Embora já ocorram movimentos de elaboração de currículos que
contemplem essa diversidade sem sobreposição cultural.
Na escola os diálogos culturais, que
acontecem constantemente, ainda têm o caráter de não
reconhecimento do outro mostrando que em nossa educação permanece
características da reprodução social do trabalho ou seja, a
educação é moldada conforme o grupo a qual ela se dirige.
A escola é inserida em uma região
com características geo. econômica-cultural, mas não considera que
a comunidade do seu entorno possui uma cultura formada por diferentes
grupos que foram se alojando neste espaço geográfico. Sendo a
escola de periferia ainda passa por outro processo, que é comum em
comunidades mais pobres, que é o efeito migratório por questões
financeiras ou outros motivos violentos. As diferenças sociais,
relacionadas à linguagem, cultura, costumes, classe, etc., são
vistas como divisão.
A única forma de construir uma
sociedade igualitária é através do consenso, da construção de
uma cultura comum, há não sobreposição de uma à outra cultura.

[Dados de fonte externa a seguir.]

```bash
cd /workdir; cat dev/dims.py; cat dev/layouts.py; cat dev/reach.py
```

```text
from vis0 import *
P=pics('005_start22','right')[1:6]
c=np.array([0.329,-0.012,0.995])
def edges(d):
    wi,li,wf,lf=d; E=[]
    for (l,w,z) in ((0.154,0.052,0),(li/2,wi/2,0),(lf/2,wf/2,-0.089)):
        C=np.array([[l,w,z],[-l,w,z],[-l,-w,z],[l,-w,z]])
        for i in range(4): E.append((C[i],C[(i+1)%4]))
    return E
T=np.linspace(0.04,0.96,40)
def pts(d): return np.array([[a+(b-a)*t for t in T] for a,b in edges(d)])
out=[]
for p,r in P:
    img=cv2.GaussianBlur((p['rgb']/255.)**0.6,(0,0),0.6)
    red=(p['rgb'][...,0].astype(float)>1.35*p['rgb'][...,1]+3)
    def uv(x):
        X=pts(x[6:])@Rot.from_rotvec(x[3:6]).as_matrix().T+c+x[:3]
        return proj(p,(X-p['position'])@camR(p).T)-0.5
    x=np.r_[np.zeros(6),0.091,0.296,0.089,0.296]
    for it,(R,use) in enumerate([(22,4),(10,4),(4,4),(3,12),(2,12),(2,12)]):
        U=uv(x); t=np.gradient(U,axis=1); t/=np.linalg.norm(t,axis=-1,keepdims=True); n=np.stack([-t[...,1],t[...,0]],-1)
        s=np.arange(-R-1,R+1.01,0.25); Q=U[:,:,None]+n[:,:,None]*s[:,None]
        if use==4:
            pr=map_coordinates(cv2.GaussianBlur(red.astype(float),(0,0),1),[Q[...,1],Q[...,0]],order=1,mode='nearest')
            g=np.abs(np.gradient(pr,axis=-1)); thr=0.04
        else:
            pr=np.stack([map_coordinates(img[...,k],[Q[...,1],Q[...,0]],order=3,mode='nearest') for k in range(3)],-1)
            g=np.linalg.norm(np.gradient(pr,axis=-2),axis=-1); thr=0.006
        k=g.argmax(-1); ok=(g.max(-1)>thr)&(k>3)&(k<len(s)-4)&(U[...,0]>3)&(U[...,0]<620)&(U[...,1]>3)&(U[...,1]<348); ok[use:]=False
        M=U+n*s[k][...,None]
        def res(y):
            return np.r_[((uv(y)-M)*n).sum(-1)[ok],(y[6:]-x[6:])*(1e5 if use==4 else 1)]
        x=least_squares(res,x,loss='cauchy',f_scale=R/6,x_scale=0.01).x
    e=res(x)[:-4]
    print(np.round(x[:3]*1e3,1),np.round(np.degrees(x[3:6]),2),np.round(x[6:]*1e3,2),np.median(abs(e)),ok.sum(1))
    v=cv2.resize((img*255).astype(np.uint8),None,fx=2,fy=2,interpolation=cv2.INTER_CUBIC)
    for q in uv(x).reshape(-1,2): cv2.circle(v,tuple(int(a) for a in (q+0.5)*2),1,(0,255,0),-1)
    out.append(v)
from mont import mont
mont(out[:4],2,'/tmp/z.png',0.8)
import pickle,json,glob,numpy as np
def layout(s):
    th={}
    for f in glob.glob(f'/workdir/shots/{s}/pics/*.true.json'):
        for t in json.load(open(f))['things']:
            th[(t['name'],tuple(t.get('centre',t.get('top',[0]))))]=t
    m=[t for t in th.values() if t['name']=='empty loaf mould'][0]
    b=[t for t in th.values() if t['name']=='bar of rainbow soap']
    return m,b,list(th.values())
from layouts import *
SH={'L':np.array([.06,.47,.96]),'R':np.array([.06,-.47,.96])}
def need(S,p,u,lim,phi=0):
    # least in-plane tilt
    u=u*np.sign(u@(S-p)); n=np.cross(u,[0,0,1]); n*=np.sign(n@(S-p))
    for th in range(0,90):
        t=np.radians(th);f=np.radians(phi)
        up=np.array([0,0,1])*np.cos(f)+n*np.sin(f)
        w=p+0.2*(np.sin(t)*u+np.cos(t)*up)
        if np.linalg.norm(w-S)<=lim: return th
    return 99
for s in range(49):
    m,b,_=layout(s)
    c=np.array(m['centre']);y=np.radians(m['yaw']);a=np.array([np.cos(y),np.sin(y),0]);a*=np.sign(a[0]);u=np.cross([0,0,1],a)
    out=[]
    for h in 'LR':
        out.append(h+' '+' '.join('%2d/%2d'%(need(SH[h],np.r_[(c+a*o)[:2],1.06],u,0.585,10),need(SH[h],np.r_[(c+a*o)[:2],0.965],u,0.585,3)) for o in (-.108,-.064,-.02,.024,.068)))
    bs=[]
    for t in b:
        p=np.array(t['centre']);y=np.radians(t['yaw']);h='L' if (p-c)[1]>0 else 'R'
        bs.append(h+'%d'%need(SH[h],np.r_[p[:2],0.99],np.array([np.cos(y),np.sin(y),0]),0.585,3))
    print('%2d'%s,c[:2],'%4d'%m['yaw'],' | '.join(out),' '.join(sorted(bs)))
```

Considero que ainda não, no todo, mas
em processo, a educação busca uma perspectiva intercultural onde
alguns espaços educacionais, o reconhecimento do outro neste diálogo
entre os diferentes grupos sociais.
Muitas vezes o professor tenta incluir
o seu aluno e sua cultura no contexto escolar, mas no decorrer da
caminhada essa tentativa de aproximação cria uma tensão que acaba
criando uma ruptura nesta tentativa de aproximação. Observo que dos
professores que estão ingressando nas escolas públicas municipais
atualmente uma boa parcela destes acaba desistindo do seu cargo
exonerando-se com um ou dois meses por não estarem preparados para
atuarem em escolas de periferia. Muitos verbalizam que não fizeram
faculdade para aturarem alunos que não tem respeito por ele
professor. A qual respeito estes professores se referem. Ao aluno
permanecer sentado sem movimento e calado durante, no mínimo 50
minutos? Ou ao aluno que não possua senso crítico?
A escola pode ser excludente em
relação ao aluno e também ao professor.